民医連新聞

2023年10月3日

止められた電気を回復 猛暑からいのち守った実践例 大阪民医連熱中症訪問調査から

 今年も各地でいのちにかかわるような暑さを記録しました。20年目を迎えた大阪民医連の熱中症訪問調査でも、あわや「いのちの危機」という事例がありました。(丸山いぶき記者)

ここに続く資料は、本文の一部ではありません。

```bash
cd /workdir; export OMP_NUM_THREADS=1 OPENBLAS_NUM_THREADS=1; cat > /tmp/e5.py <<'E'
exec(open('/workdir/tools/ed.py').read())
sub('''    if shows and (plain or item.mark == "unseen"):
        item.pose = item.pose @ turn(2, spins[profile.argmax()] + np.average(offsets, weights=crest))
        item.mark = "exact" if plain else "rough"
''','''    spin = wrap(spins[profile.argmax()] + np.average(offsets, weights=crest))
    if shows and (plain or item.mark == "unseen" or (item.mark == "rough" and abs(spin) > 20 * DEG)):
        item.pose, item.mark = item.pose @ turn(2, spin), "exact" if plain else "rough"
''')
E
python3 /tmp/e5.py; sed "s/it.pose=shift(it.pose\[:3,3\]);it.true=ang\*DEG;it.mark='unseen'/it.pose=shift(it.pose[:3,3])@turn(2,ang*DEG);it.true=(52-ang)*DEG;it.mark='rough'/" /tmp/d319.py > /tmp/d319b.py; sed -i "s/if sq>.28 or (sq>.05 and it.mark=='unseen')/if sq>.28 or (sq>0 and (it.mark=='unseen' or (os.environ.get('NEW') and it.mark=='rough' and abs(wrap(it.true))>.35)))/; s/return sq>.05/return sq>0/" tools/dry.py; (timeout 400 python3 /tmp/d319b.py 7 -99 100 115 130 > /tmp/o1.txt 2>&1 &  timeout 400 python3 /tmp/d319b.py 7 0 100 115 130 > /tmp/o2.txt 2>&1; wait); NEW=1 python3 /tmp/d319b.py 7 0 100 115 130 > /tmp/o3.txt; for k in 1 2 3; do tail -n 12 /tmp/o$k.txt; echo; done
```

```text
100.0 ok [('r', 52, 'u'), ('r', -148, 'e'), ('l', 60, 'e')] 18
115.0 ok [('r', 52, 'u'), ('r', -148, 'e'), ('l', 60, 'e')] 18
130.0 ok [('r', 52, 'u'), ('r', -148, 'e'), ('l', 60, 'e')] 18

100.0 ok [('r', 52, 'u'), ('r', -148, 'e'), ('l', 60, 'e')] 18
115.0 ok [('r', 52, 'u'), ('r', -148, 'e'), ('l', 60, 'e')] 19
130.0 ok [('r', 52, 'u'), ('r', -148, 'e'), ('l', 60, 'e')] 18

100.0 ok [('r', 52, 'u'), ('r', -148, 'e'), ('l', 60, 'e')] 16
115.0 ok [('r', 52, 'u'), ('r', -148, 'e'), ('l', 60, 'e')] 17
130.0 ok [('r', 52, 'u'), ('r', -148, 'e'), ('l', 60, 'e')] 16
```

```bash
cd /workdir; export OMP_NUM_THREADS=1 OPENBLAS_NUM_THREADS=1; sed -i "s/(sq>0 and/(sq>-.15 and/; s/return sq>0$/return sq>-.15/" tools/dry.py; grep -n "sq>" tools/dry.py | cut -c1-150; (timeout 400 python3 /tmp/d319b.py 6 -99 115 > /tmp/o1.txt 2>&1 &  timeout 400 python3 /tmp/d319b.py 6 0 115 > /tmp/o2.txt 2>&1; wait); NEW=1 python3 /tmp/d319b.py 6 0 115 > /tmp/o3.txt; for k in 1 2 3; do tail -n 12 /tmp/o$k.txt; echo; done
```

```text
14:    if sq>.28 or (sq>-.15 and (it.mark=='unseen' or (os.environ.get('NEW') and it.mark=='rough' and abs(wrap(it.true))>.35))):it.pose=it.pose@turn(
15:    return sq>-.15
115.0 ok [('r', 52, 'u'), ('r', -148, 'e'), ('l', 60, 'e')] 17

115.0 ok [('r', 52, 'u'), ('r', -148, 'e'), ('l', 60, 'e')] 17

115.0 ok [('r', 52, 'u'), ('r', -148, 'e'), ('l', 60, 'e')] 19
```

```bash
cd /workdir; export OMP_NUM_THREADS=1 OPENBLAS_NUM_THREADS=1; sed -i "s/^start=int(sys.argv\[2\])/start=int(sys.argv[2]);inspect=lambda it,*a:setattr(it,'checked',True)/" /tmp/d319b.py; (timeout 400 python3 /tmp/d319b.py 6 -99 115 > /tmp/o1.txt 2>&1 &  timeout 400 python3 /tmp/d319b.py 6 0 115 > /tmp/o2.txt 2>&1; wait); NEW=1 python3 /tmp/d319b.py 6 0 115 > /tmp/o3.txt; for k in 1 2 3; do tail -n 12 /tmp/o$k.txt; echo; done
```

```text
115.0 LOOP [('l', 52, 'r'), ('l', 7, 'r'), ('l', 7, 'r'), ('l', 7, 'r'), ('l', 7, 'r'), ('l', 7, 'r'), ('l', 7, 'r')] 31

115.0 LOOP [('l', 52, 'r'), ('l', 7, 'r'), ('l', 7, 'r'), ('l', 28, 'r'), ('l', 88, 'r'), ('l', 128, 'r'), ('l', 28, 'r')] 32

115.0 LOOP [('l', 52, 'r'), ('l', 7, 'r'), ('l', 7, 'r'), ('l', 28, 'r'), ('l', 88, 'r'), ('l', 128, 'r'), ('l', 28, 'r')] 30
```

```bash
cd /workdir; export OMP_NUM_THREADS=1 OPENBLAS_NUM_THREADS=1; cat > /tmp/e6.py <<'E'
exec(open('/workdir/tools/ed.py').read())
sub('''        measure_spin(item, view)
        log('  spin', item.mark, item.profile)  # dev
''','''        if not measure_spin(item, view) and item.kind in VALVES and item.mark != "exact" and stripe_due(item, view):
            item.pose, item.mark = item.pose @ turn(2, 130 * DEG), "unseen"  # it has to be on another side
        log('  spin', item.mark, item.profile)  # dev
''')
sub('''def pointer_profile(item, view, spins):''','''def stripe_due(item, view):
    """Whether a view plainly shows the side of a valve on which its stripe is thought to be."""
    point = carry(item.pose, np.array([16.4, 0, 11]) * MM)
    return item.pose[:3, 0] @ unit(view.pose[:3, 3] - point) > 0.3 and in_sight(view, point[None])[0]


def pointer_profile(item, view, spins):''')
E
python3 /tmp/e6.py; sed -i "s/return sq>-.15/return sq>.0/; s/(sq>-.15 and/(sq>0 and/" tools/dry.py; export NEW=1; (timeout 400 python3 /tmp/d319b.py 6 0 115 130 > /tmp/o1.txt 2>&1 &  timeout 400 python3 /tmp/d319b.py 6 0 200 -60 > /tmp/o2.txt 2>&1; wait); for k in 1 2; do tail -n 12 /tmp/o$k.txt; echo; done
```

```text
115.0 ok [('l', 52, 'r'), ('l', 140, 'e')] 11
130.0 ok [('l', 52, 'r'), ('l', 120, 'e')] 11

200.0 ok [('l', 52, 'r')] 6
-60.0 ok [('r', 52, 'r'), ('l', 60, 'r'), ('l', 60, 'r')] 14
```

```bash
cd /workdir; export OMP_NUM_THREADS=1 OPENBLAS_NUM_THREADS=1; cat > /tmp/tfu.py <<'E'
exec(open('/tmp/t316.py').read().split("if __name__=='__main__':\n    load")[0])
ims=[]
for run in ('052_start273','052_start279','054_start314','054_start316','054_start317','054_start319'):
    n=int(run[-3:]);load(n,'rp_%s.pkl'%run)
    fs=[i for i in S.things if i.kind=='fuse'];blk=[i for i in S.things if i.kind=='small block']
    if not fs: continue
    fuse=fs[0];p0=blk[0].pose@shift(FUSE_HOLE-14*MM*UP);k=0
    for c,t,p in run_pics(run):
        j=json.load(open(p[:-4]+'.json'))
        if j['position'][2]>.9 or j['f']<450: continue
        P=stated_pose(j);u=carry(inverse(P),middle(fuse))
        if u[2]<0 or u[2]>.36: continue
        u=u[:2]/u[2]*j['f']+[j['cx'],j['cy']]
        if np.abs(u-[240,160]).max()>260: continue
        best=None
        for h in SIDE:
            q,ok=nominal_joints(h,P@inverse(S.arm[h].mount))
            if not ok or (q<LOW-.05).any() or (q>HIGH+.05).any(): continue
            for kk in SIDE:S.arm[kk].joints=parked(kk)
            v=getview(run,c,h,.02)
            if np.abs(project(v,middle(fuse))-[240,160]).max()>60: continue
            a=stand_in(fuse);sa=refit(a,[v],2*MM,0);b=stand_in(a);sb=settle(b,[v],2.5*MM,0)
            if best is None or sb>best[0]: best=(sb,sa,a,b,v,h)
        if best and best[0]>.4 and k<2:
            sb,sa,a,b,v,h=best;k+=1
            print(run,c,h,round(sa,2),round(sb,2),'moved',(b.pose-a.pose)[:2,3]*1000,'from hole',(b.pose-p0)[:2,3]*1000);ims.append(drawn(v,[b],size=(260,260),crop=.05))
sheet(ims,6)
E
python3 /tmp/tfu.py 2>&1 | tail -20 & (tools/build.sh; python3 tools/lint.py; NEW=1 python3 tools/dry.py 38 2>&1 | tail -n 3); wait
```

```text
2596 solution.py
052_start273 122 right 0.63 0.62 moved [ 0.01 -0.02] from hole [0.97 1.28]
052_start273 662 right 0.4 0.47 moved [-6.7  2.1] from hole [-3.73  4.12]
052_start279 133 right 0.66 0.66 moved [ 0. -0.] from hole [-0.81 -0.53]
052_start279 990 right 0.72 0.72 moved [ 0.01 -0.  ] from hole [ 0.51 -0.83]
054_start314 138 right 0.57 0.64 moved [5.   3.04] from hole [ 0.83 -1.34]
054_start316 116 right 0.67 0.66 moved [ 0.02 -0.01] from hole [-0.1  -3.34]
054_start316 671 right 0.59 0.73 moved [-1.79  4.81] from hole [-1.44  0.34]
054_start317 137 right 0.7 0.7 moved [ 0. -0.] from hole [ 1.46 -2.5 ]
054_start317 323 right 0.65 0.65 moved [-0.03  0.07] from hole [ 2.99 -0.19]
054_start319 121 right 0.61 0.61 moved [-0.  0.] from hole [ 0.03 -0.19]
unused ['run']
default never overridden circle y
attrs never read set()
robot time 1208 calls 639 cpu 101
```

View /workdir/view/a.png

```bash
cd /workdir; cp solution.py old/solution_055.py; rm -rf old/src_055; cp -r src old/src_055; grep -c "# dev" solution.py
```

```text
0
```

 連日、真夏日や猛暑日を記録していた7月中旬、大阪市北区、昔ながらの商店街のなかにある、いきいきケアプランセンターに、高齢の男性が訪ねてきました。
 Aさん、70代後半。独居で生活保護を利用しています。まだら認知症がすすみ要介護2ですが、介護保険サービスの利用には拒否感が強く、福祉用具貸与のみの利用。携帯電話も紛失中でした。
 あいにく、Aさんが唯一心を許す担当ケアマネジャーの松山輝江さんは、不在。いつもは威勢のいいAさんですが、この日はヨロヨロと元気のない様子で、何も告げずに帰ってしまったといいます。
 翌日の午後、松山さんが熱中症訪問調査を兼ねて、あらためてAさんのワンルームを訪ねました。すると部屋は真っ暗で、「料金払ってんのに、4日前に電気止められた」とAさん。睡眠時に酸素を送る医療機器も使えない状況でした。気温36度超えの猛暑日で、「室内は風通しが悪く、体感では同じかそれ以上あるようにも感じた」と松山さんはふり返ります。

ケアマネの対応力を発揮

 松山さんはすぐに関西電力のフリーコールに電話。しかし、オペレーター対応は混み合い「翌日以降に」。たまらず、近くの関西電力の営業所に駆け込みました。
 事情を話して調べてもらうと、「関電以外の電力供給会社と契約されているが、接地番号がわかれば通電できる」とのこと。直ちにAさん宅へ引き返し、携帯電話の灯りを頼りに手もとにある郵送物のすべてを確認しました。
 午後5時の営業終了が迫るなか、なんとか関電供給部からの通知を発見。終了5分前に営業所に再度駆け込み、その日のうちに通電してもらうことができました。
 Aさんは涙を流して喜び、これを機に医療福祉生協おおさかの組合員にもなってくれました。
 発見した通知は、大阪ガスで契約していた電気とセットのプランの更新手続きが未了のため、契約を終了し通電停止する、という内容でした。「関電のフリーコールも電気料金を選べるセールスも、世の中全体が高齢者相手には非常に不親切でわかりにくい」と、松山さんは憤ります。

訪問きっかけに劇的改善も

 「高齢者が熱中症になると、回復してもADLがガクンと下がる。本当に怖い」と松山さん。その危険性への家族の認識も低く、時には「オムツ交換が大変だから」と水分摂取を減らす場合さえあることに警鐘を鳴らします。
 他方、松山さんは、昨夏の熱中症訪問調査をきっかけに在宅環境を改善し、生きる気力を取り戻したBさん(90代男性)にも出会いました。老衰で「余命3カ月」と言われていたBさんに、地域の開業医や介護事業所と連携してかかわり、自宅音楽会まで開催。そこには、長年の趣味の音楽やレコードのことを、いきいきと解説するBさんの姿がありました。
 松山さんは、「地域で暮らす高齢者にかかわる人全員で、熱中症への注意喚起をし続けることが必要」と強調します。

地域を守れと20年続く

 「地域から熱中症による死亡者を出さないために」と、大阪民医連は2004年から熱中症訪問調査を行っています。コロナ禍で電話聞き取りが中心でしたが、今年は訪問を再開。県連をあげ各事業所、職場で「気になる患者・利用者」を出し合い、それぞれ独自に工夫して訪問し、安否確認や注意喚起などを行いました。
 さらに今年は、熱中症リスクをより詳しく分析できるよう、質問項目を増やした調査票(自己記入用紙)と返信用封筒を訪問先で手渡し、大阪民医連に郵送してもらいました。寄せられた調査票は800通以上にのぼります。県連医活委員会などを通じて分析し、例年通り、行政交渉やマスコミへの発信に生かしていく予定です。